The conspiracy ran from July 2012 to December 2017, and involved material misrepresentations and material omissions to investors in the sale of Woodbridge investments. Through telephone and in-person conversations, emails and website displays, Shapiro, Acevedo, Roseman and their co-conspirators promoted speculative and fraudulent securities to potential investors, targeting elderly investors who had Individual Retirement Accounts (IRAs).

Shapiro hired sales agents to solicit potential investors from the Woodbridge “phone room” that Roseman and Acevedo managed.

The phone room functioned as a “boiler room,” and featured high-pressure sales tactics, deception, material misrepresentations, and investor manipulation.

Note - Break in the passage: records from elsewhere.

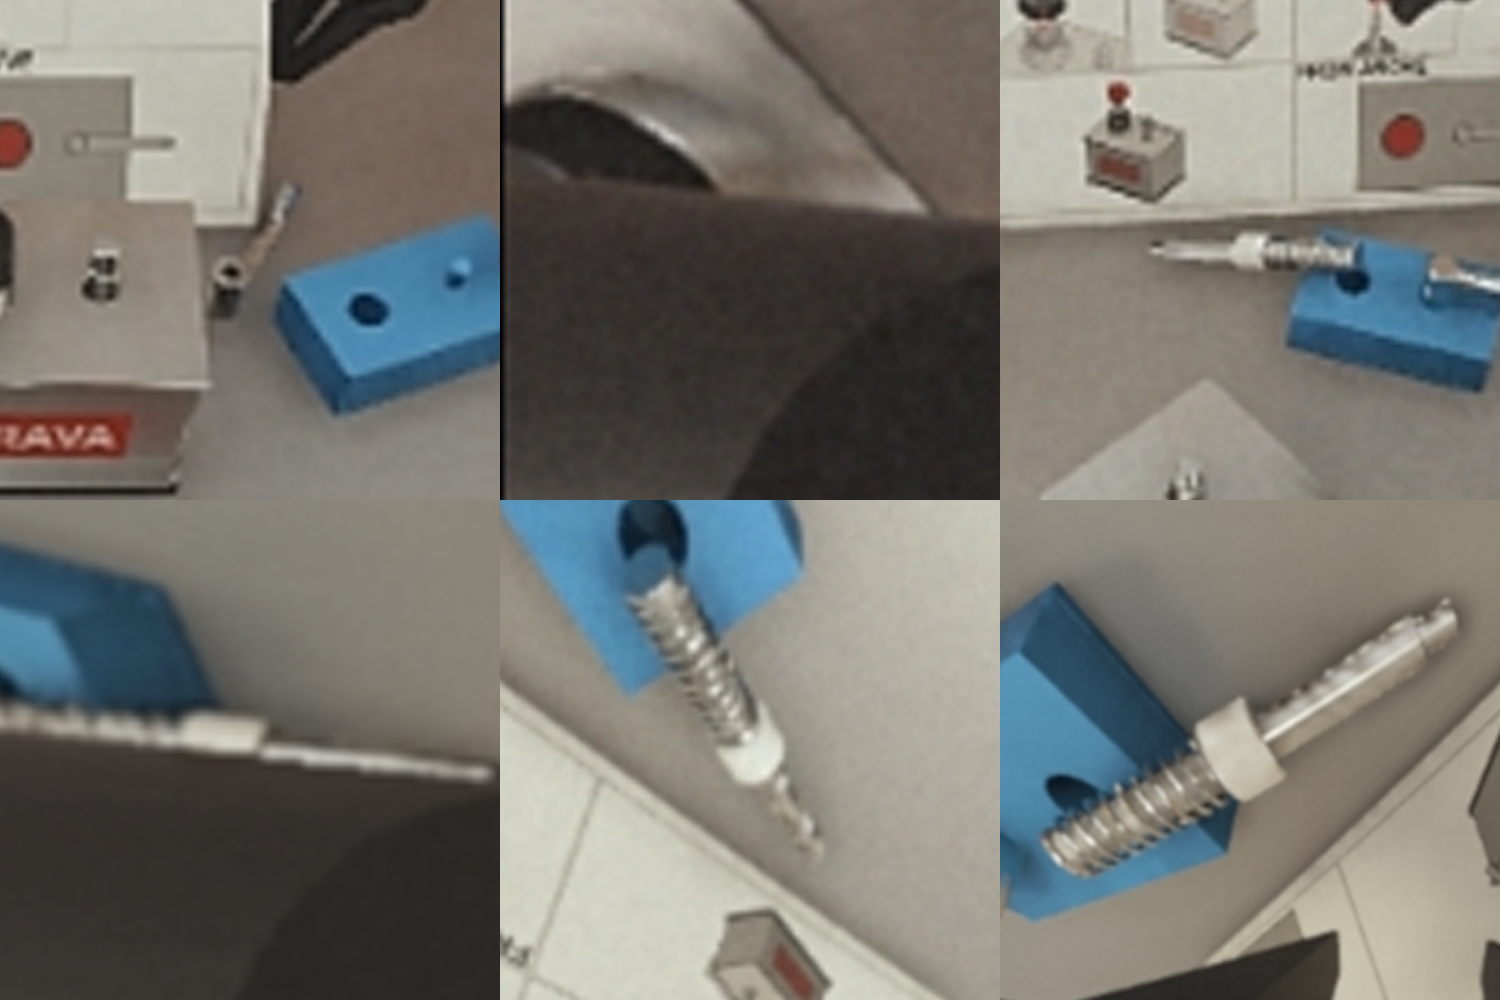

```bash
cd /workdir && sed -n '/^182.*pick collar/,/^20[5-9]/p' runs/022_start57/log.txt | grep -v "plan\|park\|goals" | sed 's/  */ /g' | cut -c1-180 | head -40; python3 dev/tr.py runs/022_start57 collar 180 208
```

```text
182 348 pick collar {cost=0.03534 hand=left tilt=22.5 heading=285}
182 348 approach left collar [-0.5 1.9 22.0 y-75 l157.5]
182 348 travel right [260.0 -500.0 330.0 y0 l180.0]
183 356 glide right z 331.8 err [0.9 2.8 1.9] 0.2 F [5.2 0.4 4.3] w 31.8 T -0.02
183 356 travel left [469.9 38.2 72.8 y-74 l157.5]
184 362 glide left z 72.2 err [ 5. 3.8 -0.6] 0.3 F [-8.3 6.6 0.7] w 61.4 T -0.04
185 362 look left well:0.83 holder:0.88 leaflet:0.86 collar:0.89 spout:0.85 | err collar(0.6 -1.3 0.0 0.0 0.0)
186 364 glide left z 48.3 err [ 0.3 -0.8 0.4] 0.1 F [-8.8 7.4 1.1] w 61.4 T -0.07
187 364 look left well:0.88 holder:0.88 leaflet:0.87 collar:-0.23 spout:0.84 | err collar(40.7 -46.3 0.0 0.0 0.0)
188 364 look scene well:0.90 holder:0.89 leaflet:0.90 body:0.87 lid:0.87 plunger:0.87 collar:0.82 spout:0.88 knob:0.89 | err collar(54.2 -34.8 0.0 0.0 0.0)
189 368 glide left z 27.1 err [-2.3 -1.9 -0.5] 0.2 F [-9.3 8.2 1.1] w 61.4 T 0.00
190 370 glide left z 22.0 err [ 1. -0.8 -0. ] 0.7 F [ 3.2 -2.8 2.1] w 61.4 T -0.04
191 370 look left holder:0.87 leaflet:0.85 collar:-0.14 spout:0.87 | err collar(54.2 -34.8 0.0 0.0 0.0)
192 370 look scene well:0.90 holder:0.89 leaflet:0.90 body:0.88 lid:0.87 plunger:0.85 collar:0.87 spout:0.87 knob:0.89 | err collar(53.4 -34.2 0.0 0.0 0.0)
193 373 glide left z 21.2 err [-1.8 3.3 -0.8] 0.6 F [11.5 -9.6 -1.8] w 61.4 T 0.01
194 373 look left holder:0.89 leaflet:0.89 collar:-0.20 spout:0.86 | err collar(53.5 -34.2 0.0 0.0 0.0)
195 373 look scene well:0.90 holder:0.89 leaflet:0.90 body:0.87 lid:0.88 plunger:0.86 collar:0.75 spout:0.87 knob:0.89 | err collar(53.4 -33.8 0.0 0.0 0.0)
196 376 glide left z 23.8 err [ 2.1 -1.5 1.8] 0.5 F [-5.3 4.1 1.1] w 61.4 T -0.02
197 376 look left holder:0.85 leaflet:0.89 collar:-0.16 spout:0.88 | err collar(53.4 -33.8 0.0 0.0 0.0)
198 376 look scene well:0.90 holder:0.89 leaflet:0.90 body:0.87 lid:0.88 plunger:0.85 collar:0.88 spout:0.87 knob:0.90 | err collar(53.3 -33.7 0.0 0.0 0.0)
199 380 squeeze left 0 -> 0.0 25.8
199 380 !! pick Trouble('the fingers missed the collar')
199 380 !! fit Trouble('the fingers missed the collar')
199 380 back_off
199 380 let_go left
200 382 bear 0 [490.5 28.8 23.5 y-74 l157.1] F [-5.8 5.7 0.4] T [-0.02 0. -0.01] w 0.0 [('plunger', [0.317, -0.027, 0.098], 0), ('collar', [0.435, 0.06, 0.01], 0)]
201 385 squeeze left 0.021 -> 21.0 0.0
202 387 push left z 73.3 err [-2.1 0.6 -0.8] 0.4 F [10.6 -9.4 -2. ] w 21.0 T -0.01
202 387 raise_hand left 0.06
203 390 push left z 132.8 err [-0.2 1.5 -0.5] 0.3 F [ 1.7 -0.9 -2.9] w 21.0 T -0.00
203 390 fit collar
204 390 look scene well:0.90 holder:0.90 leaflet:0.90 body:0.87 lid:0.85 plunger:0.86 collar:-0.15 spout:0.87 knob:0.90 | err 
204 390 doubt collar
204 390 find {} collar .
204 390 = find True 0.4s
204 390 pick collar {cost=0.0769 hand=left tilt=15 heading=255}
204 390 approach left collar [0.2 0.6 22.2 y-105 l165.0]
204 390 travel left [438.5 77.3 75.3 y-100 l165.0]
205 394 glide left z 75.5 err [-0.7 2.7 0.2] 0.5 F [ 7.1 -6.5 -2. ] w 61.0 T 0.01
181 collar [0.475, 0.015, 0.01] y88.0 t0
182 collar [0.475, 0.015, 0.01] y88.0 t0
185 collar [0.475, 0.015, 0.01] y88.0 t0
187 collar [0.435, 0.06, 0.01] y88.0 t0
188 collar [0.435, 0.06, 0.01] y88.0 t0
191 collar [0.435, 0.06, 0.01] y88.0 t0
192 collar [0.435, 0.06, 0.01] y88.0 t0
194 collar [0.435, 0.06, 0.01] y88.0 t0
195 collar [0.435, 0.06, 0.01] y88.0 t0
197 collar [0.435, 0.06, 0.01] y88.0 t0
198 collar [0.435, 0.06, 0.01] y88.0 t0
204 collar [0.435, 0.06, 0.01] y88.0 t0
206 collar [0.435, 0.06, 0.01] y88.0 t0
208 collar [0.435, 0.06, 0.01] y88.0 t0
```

Through telemarketing, Woodbridge sales agents contacted potential investors located throughout the United States, and solicited, offered, and sold Woodbridge investments to them. For the fraud-based investments, the defendants and their co-conspirators’ main business model was to solicit money from investors and, in exchange, issue investors promissory notes reflecting purported loans to Woodbridge that paid monthly interest and matured in twelve to eighteen months.

The defendants claimed that the investments were tied to real property owned by third-party property owners.

The indictment alleges that Shapiro, Acevedo, Roseman and their co-conspirators, made and caused others to make materially false and fraudulent statements to induce investors to provide money, such as, that Woodbridge investments were “low risk,” “simpler,” “safe” and “conservative;” that Woodbridge was profitable, but in reality new Woodbridge investor money was used to pay prior Woodbridge investors, and that third-party affiliates were property owners, when in fact Shapiro owned nearly all of the real property at the center of every investment product offered by Woodbridge.

According to the indictment, Shapiro took approximately $35 million in investor money for his benefit, spending millions on personal expenditures, such as $3.1 million for chartering private planes and travel, $6.7 million on a personal home, $2.6 million on home improvements, $1.8 million on personal income taxes, $1.4 million to his ex-wife, and over $672,000 on luxury automobiles.

The indictment further alleges that Shapiro caused most of the Woodbridge companies to file Chapter 11 bankruptcy, which caused investors to suffer substantial losses, as they were owed close to $1 billion in principal.

At least 2,600 of these investor victims invested their retirement savings, totaling approximately $400 million.

According to information presented to the court, search warrants related to the indictment were executed today in California.

The U.S. Securities and Exchange Commission (SEC) filed parallel civil enforcement actions against Acevedo and Roseman related to the Ponzi scheme.

An indictment contains allegations. Every defendant is presumed innocent unless and until proven guilty in a court of law.

U.S. Attorney Fajardo Orshan commended the investigative efforts of the FBI, IRS-CI and OFR in this matter. She thanked the SEC Miami Regional Office and the U.S. Attorney’s Office for the Central District of California for their assistance. This case is being prosecuted by Assistant U. S. Attorneys Roger Cruz and Michael Sherwin.